Persentase kelompok feses Clostridium histolyticum menurun dari minggu
0 hingga 8 pada kelompok uji (perubahan median -0,5; Q1-Q3: -2,4 hingga 0,1),
namun meningkat pada kelompok kontrol di minggu 8 (P=0,002), dan 26
(P<0,001). Tidak terdapat perbedaan antara kelompok pada tingkat Clostridium
lituseburense.
Marker eksploratori pada feses
Pada minggu 8 sIgA feses, FC, dan alpha1-antitrypsin semua berada di rentang
referensi bayi sehat menyusui. Nilai median level ECP feses berada di bawah
persentil 25 dari referensi sehat. Tatalaksana tidak berbeda secara statistic.
Karakteristik feses
Karakteristik feses tidak berbeda dalam statistic secara signifikan antara kelompok
perlakuan dan kontrol pada minggu 0, 8, 12, dan 26.
Gejala klinis
Secara umum, gejala klinis bersifat ringan (namun persisten) pada nilai dasar.

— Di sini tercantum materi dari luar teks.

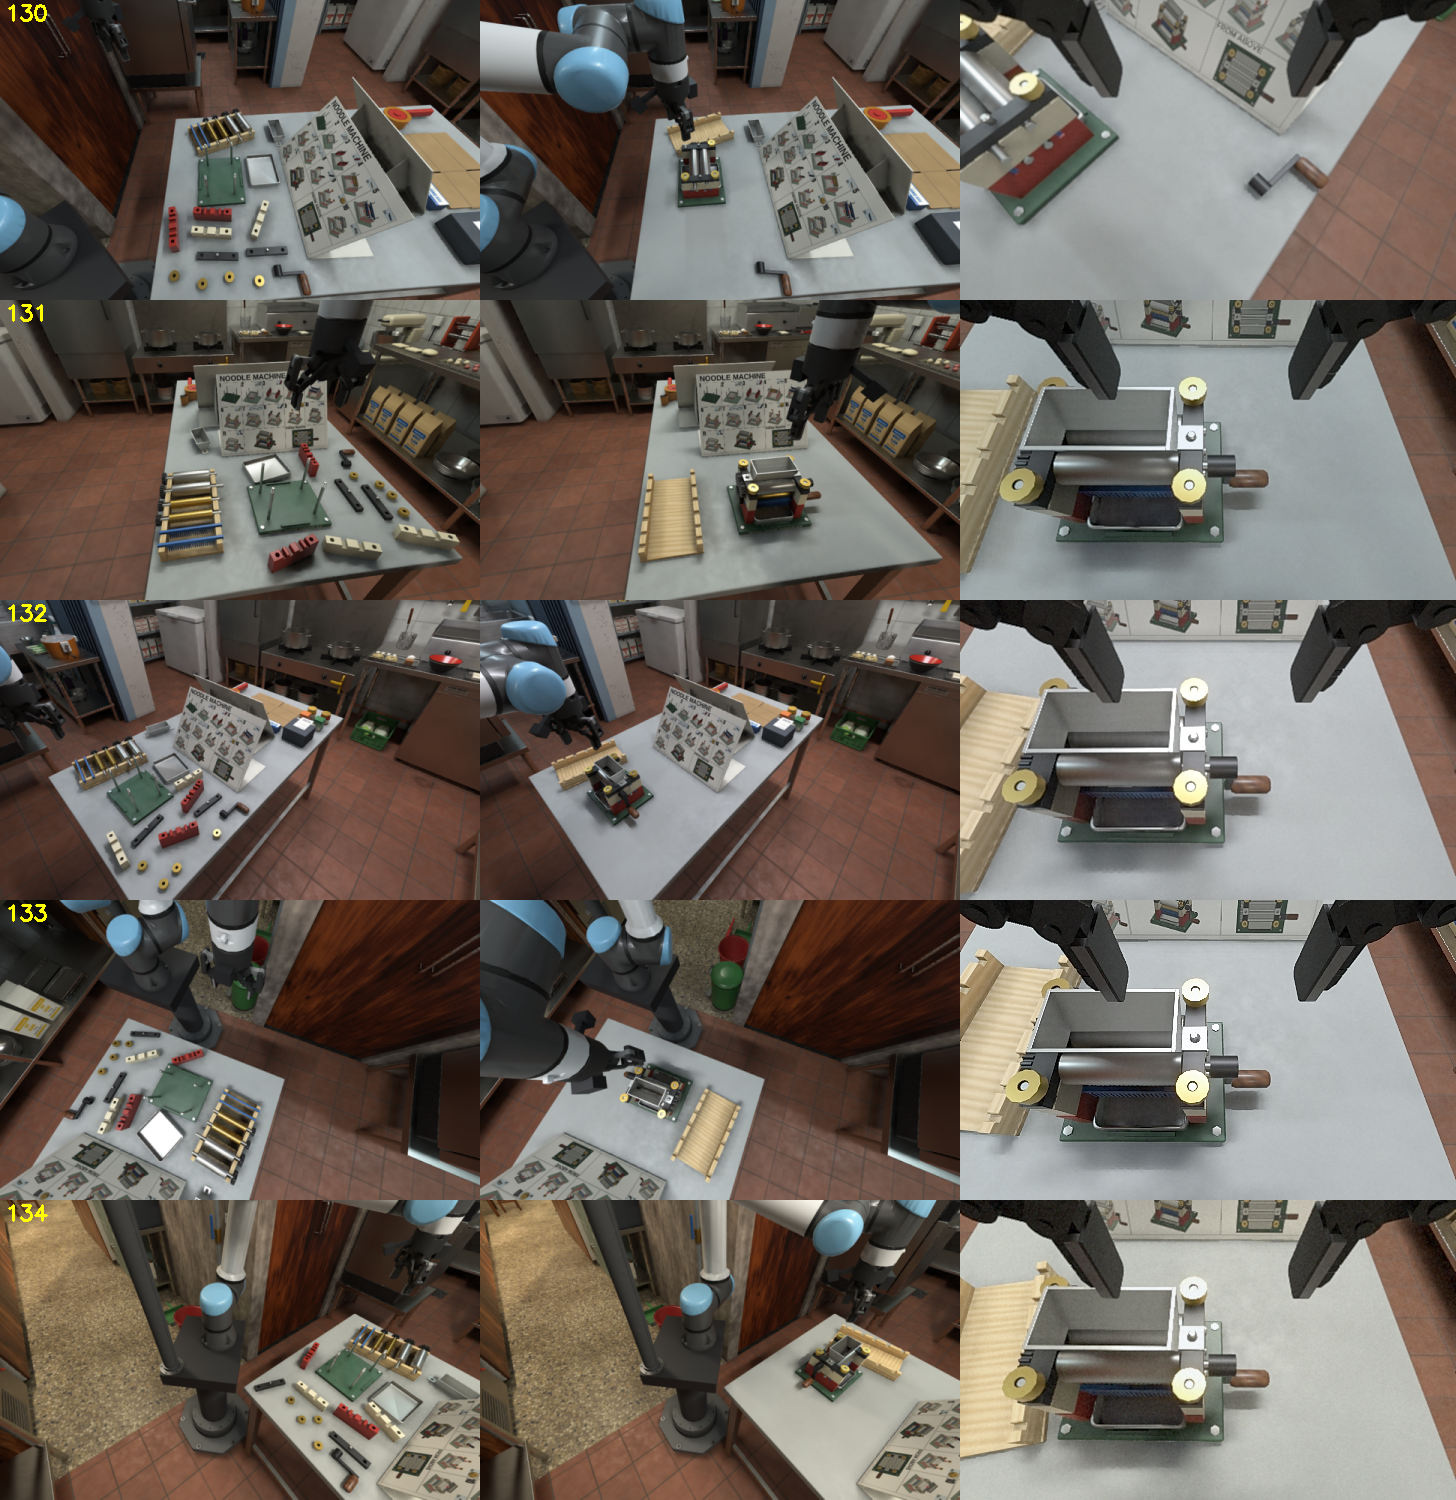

Selama studi ini nilai rata-rata gejala muntah, meludah, dan flatus menurun pada
kedua kelompok ke skor terendah dan tidak berbeda dalam statistic angtar
kelompok. Gejala respiratori menurun seiring waktu (batuk, hidung tersumbat),
atau tetap sama seperti awal studi dilakukan.
Menangis, tanda-tanda ketidaknyamanan (punggung melengkung), dan
gejala kulit menurun hingga ke titik terendah pada kedua kelompok di minggu ke-
26.
Median dasar [Q1 – Q3] SCORAD adalah 6,0 [0,0–19,0] dan 9,0 [0,0–
20,0] pada kelompok uji dan kontrol. Skor median menurun antara minggu 0 dan
26 sebesar 6,0 (Q1 – Q3: - 13.0, 0.0) dan 7.0 (Q1 – Q3: - 13.0, 0.0) masing-
masing pada kelompok uji dan kontrol (data tidak ditampilkan).